Em seu despacho, o juiz eleitoral diz entender que há claramente abuso dos meios de propaganda, ainda mais na utilização de meio vedado há anos no processo eleitoral brasileiro. “Além disso, reputo relevante a necessidade de se evitar a antecipação do debate eleitoral e o desvirtuamento de propaganda política em geral, bem como a impossibilidade de se restaurar a situação anterior, diante da possível influência causada nos eleitores, se mantida a prática relatada”.

Recorrer à Justiça

Ao jornal Nova Imprensa, o pré-candidato Coronel Stanelis apontou que não existe nenhuma ilegalidade nos outdoors. “Eu fiz divulgando o uso de máscara, pois trata-se apenas de campanha informativa de saúde pública”.

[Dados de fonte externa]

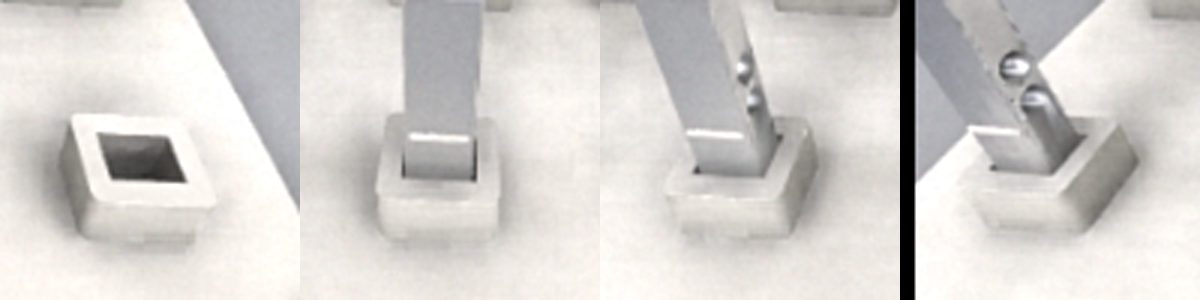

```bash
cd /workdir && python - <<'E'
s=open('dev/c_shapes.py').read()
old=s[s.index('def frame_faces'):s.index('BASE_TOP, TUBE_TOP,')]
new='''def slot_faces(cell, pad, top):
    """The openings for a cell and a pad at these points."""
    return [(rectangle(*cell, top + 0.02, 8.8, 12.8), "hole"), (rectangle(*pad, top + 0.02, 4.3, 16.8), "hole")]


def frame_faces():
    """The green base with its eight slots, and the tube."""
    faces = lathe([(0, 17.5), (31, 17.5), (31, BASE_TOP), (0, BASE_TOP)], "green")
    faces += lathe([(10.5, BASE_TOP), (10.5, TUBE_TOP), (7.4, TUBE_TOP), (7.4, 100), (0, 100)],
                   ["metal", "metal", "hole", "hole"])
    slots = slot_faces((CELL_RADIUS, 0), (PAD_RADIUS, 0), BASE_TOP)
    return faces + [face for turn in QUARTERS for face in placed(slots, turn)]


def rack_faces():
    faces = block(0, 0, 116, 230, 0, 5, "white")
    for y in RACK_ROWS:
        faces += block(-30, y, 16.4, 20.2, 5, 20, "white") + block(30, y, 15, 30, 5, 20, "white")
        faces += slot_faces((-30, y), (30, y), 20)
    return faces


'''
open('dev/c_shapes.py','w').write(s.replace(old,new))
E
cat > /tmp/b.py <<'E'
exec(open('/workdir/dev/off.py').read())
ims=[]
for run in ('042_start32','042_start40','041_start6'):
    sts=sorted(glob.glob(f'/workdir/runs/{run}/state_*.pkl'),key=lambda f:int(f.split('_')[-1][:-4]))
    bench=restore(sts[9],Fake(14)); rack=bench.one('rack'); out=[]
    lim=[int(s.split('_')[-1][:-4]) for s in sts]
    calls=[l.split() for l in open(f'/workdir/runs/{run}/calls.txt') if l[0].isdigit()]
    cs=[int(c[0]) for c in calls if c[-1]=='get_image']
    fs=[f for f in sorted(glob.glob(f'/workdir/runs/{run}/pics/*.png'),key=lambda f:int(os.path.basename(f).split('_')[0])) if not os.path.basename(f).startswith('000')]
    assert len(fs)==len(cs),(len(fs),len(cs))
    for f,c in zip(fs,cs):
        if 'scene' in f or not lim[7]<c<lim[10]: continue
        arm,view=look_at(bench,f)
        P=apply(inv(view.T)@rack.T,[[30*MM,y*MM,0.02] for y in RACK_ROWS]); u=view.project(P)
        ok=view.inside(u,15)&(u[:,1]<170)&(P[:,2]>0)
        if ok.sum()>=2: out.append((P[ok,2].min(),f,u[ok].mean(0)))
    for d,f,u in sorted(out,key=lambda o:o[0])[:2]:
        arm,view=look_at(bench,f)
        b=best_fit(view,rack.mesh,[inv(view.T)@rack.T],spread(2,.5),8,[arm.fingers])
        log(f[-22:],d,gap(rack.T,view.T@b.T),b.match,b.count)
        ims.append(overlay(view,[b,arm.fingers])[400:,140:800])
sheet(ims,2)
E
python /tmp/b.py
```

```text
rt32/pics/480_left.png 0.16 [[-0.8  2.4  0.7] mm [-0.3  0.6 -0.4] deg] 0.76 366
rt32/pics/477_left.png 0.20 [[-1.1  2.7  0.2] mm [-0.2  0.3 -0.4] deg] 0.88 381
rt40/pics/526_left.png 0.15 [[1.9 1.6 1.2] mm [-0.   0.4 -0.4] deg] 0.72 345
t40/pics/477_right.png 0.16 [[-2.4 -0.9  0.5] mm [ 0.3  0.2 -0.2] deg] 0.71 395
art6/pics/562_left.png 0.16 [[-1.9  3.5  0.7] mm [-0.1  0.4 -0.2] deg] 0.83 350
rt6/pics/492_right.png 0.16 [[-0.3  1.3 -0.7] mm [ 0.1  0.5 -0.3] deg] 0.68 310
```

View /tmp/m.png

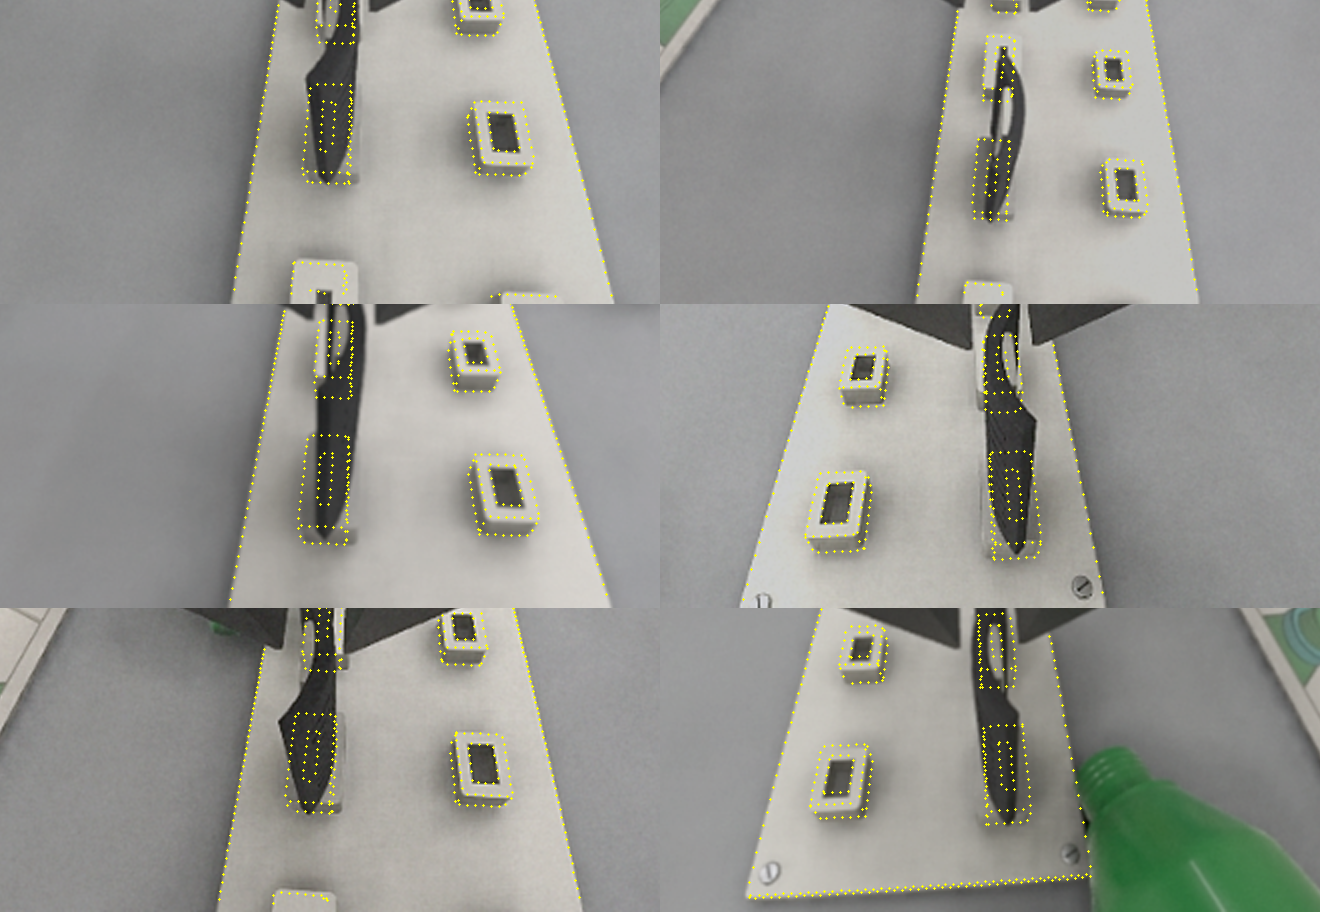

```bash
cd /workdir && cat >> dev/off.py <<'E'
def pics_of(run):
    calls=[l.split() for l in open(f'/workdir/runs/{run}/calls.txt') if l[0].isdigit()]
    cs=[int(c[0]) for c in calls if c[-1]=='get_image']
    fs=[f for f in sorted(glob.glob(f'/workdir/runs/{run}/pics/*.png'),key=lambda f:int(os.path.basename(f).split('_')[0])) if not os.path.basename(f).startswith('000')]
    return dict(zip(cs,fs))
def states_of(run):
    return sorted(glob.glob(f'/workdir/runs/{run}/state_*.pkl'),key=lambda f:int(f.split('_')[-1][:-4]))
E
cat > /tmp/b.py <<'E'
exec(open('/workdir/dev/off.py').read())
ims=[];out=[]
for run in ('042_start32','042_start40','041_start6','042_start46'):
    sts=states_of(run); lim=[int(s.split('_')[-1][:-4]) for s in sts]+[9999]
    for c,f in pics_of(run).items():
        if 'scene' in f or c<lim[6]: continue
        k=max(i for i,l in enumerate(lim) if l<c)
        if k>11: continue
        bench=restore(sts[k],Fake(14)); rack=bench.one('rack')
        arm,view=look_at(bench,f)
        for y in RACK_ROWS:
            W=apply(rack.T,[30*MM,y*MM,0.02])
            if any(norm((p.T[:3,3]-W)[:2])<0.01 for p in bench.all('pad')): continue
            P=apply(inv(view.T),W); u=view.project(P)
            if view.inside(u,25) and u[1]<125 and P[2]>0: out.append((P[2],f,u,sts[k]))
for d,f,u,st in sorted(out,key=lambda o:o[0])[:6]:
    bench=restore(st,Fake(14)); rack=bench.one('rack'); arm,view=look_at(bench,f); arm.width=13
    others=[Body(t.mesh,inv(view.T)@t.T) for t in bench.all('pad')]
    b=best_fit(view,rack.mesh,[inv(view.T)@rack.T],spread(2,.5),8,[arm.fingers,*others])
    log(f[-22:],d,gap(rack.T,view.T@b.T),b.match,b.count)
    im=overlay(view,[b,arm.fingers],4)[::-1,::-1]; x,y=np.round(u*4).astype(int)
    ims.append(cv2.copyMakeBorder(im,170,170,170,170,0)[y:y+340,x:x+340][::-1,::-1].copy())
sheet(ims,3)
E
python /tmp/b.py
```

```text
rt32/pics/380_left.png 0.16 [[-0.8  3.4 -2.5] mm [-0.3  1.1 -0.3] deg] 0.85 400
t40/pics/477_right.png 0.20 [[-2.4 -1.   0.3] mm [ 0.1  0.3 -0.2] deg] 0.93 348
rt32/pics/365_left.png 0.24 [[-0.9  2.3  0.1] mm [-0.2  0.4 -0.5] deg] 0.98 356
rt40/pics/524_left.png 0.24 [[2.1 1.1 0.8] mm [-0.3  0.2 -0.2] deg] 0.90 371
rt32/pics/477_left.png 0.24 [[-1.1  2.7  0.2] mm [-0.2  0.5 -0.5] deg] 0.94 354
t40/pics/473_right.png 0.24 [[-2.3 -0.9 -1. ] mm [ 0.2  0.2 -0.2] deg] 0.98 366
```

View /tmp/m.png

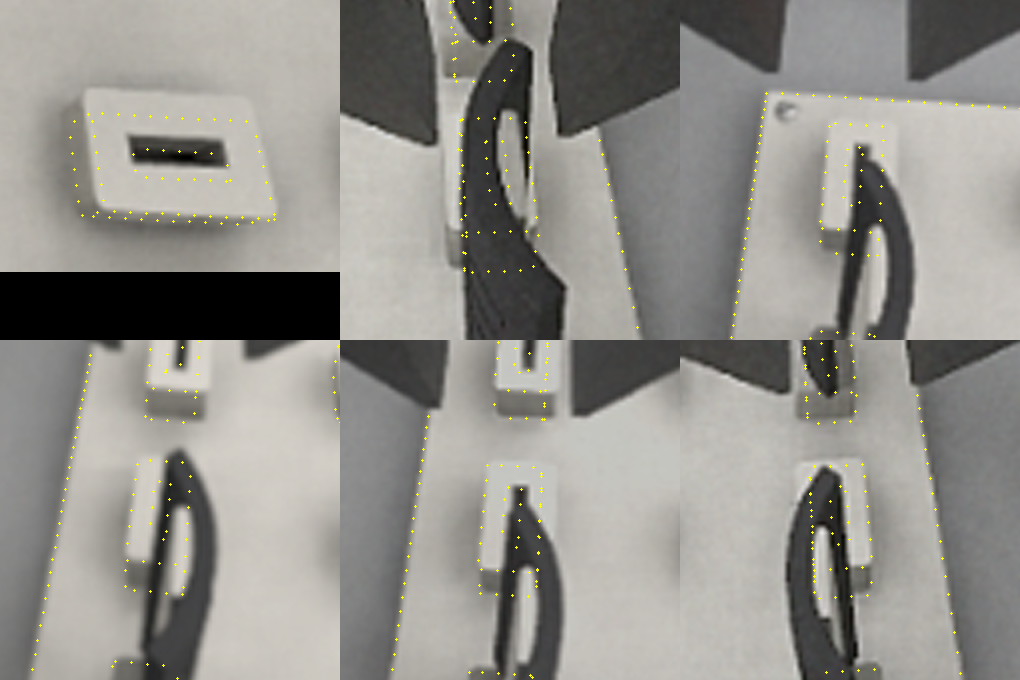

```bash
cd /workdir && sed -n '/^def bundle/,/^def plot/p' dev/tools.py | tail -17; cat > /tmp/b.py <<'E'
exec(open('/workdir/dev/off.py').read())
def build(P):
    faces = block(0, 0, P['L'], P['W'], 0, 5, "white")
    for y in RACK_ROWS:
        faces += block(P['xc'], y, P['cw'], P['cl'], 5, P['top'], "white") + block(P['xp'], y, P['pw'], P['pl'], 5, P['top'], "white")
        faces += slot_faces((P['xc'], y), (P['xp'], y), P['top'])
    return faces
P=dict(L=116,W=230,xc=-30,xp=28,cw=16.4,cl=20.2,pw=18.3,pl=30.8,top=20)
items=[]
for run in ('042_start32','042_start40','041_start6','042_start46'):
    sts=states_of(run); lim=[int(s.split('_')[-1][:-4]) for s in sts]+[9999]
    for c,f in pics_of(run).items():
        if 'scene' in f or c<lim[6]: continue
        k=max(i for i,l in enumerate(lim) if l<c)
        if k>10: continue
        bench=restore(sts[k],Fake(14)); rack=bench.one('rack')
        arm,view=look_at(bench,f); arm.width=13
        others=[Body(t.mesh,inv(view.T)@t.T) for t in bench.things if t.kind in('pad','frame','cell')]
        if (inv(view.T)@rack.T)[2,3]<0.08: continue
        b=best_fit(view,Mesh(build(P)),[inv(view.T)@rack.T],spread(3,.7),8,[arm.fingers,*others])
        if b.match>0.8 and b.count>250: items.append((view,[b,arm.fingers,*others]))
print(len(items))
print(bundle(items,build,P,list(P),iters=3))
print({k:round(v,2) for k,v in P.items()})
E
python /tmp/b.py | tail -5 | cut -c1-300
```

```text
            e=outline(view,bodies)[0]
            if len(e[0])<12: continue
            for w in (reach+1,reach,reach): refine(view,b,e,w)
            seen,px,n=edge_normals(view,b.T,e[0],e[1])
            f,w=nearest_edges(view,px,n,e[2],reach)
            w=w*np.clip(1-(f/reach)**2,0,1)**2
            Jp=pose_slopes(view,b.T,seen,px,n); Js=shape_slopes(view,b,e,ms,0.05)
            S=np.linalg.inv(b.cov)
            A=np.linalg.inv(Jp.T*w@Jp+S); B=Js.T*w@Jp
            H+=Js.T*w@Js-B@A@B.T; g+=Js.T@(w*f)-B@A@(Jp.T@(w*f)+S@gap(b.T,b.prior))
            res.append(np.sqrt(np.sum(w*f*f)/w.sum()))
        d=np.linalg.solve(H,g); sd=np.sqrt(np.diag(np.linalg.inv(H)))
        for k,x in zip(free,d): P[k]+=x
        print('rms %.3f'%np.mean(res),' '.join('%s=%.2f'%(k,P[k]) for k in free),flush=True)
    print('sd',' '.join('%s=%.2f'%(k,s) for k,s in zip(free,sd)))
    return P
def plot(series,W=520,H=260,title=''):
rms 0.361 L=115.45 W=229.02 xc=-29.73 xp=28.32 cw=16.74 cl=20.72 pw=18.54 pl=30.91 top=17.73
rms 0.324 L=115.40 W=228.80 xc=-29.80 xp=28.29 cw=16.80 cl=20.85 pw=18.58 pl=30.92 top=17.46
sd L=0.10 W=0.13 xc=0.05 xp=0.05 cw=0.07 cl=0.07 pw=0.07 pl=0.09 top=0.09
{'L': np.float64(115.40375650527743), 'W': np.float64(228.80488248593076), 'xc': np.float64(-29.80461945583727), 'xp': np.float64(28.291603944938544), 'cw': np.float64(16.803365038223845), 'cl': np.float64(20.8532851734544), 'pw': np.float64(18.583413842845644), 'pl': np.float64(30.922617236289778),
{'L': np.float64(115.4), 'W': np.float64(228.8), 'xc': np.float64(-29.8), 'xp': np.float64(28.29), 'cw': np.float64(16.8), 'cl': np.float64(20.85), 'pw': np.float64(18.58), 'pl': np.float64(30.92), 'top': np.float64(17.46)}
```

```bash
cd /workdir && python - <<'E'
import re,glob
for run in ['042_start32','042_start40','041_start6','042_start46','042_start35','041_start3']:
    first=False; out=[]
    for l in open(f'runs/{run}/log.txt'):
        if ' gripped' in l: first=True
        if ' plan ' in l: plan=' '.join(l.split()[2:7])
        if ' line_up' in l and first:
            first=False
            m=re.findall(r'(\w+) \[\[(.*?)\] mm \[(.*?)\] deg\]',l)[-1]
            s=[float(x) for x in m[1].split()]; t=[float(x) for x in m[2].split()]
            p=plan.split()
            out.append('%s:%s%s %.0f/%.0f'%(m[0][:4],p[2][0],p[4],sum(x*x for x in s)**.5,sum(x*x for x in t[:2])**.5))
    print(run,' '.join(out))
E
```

Ainda conforme ele, no entendimento do Tribunal Regional Eleitoral tem acórdãos sobre isso de casos semelhantes ocorridos em Guarulhos e Mauá. “Não se trata de propaganda antecipada, pois não existe pedido de voto, símbolo do partido, número do candidato ou qualquer outra coisa que caracterize tal fato. Qualquer pessoa pode fazer um outdoor como este. Estamos recorrendo da representação e iremos vencer a demanda.